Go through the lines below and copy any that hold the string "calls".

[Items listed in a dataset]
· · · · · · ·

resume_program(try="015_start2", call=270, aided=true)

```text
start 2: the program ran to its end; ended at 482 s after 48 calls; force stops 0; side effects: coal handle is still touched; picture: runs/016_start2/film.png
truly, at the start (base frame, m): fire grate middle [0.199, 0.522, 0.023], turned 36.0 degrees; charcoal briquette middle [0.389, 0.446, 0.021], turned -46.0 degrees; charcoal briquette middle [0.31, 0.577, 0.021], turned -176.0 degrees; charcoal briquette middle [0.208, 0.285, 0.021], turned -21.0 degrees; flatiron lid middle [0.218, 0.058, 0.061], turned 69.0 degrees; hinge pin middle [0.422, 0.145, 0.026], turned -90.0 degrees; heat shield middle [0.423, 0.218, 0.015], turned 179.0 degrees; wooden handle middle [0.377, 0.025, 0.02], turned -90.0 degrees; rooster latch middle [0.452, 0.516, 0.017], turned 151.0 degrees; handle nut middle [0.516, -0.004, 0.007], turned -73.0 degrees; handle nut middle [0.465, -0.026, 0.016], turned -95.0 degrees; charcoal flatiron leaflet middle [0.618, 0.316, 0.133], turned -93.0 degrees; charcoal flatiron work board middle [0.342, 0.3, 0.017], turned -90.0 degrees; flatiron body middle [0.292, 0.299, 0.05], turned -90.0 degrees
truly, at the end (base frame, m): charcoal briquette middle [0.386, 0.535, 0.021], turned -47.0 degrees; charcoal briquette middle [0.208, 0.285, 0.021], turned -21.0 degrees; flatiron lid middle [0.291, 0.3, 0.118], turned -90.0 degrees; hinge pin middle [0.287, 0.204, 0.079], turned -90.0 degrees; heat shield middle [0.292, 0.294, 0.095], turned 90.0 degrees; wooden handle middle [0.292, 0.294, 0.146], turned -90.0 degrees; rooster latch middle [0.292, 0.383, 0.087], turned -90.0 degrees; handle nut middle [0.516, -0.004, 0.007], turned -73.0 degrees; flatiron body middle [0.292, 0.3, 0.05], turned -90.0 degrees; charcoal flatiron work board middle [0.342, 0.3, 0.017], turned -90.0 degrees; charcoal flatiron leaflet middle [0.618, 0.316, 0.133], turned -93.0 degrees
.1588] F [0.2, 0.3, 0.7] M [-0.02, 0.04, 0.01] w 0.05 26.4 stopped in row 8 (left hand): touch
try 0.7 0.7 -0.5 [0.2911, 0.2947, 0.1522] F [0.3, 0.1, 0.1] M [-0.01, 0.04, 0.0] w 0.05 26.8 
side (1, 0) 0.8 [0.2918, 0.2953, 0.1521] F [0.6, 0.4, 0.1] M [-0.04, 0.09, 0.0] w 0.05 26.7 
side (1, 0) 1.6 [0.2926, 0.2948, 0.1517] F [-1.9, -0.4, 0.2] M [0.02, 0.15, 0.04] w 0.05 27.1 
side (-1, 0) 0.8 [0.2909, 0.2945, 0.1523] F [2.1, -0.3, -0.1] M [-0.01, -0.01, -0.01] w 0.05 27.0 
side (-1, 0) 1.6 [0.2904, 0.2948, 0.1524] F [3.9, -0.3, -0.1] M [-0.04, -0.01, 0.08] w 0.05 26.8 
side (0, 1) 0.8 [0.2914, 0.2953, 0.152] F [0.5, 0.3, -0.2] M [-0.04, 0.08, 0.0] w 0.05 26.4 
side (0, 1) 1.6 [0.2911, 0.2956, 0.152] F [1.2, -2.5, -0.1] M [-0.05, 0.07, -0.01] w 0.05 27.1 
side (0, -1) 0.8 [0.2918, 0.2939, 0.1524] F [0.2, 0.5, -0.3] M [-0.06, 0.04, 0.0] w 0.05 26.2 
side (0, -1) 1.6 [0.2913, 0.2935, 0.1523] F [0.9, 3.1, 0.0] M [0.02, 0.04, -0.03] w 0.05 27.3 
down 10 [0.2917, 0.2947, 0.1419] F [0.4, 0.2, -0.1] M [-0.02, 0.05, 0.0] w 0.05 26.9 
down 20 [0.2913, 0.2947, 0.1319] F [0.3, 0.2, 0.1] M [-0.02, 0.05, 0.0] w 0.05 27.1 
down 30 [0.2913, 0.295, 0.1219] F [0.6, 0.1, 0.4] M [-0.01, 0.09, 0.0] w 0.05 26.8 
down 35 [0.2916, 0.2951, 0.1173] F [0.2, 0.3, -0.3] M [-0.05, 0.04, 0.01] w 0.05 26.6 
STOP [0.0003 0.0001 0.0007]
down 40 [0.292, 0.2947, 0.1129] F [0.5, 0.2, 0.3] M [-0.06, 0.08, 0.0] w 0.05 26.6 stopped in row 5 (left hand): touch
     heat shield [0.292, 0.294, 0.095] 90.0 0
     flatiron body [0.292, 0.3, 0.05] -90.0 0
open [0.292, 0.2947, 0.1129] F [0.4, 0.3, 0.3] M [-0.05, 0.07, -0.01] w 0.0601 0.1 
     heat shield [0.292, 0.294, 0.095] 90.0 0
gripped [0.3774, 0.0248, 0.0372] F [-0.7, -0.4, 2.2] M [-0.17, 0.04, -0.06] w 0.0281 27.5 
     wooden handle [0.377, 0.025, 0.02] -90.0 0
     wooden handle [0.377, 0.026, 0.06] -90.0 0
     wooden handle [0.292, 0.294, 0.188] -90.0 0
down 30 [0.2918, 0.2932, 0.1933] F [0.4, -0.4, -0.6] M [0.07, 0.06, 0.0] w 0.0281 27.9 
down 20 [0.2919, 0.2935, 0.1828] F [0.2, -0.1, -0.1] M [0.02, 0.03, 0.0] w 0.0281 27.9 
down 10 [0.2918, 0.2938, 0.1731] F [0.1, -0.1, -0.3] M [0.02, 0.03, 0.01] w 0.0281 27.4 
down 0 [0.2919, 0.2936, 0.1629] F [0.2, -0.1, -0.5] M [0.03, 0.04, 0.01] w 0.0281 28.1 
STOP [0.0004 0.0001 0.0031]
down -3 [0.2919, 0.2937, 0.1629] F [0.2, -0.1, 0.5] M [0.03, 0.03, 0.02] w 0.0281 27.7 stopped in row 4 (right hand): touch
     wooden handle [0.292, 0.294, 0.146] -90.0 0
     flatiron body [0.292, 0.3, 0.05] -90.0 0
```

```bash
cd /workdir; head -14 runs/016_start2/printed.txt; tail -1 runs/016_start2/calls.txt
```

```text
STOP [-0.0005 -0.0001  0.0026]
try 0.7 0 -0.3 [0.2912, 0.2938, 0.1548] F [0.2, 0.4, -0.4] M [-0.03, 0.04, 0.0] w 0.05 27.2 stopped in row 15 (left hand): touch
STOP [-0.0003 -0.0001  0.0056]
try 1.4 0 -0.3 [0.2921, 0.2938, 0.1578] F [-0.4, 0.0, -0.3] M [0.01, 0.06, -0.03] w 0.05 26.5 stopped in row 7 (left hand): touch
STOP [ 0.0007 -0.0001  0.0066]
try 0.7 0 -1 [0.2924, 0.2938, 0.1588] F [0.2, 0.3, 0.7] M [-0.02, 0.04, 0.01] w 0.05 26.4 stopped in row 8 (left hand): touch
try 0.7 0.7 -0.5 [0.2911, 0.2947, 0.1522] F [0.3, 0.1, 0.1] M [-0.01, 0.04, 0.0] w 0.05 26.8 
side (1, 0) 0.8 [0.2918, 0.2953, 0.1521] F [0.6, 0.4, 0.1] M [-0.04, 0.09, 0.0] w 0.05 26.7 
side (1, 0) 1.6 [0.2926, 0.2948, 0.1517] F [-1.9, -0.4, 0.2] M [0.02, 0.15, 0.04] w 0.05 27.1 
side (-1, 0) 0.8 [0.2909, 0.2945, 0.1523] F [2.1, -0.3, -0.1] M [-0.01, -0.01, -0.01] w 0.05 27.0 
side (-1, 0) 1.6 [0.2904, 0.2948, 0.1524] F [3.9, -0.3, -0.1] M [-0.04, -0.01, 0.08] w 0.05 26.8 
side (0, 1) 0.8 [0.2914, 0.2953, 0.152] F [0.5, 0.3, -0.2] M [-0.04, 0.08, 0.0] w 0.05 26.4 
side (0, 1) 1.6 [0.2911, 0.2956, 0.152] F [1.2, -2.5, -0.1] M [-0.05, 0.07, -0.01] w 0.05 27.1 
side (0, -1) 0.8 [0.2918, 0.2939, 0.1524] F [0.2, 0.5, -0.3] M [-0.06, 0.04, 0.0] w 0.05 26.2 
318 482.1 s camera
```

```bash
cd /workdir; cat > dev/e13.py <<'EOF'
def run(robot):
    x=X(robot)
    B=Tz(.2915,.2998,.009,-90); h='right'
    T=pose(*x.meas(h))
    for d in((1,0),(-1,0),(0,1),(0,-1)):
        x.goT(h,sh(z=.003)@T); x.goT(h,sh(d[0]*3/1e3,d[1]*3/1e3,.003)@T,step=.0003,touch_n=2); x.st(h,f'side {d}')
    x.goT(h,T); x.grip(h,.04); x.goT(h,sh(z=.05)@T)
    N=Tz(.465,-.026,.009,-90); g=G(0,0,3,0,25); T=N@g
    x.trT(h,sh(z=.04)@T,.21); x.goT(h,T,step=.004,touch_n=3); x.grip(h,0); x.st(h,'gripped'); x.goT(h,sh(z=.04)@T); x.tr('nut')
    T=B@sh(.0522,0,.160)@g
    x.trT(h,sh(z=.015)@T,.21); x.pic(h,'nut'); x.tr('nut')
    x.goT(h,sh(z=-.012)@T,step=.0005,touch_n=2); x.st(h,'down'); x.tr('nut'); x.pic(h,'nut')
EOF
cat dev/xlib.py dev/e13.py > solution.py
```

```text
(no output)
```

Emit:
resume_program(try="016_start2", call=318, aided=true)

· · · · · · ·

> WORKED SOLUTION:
start 2: the program ran to its end; ended at 482 s after 48 calls; force stops 0; side effects: coal handle is still touched; picture: runs/016_start2/film.png
cd /workdir; head -14 runs/016_start2/printed.txt; tail -1 runs/016_start2/calls.txt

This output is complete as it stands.